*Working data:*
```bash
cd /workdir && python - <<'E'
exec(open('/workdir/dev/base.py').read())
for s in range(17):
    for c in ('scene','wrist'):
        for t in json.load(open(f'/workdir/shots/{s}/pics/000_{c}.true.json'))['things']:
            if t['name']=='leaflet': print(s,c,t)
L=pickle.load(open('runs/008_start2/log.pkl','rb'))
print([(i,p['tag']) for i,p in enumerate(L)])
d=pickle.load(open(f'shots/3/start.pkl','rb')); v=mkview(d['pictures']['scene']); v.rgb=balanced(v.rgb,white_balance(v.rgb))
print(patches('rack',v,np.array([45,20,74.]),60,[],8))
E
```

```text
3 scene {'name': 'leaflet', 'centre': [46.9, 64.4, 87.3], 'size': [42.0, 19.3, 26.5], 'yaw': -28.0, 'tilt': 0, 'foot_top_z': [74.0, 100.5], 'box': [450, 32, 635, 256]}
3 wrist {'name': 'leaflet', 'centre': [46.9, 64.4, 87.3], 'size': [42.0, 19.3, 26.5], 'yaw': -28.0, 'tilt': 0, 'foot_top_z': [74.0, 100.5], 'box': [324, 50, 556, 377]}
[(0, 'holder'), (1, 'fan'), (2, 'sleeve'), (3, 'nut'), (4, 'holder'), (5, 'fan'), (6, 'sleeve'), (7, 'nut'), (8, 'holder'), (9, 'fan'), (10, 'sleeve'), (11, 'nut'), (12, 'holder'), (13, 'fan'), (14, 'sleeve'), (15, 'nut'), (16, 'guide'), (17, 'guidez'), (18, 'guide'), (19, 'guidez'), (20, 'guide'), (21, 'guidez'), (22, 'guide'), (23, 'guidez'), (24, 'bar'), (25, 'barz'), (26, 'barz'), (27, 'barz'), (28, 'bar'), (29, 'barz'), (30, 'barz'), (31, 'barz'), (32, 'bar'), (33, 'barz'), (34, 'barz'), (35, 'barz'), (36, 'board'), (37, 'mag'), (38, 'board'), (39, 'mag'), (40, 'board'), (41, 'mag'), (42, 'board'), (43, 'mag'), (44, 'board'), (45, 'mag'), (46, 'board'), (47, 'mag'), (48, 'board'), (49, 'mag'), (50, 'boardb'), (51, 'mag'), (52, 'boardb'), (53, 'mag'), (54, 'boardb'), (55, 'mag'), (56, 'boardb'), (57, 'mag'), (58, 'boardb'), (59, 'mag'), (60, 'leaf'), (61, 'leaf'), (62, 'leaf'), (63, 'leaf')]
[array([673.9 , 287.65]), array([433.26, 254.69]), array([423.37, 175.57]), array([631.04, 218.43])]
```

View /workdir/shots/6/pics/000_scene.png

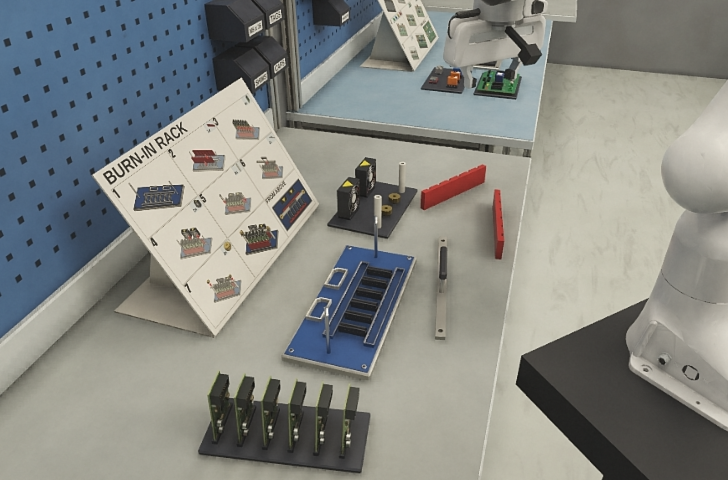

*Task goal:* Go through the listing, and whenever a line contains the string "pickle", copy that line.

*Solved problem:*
L=pickle.load(open('runs/008_start2/log.pkl','rb'))
d=pickle.load(open(f'shots/3/start.pkl','rb')); v=mkview(d['pictures']['scene']); v.rgb=balanced(v.rgb,white_balance(v.rgb))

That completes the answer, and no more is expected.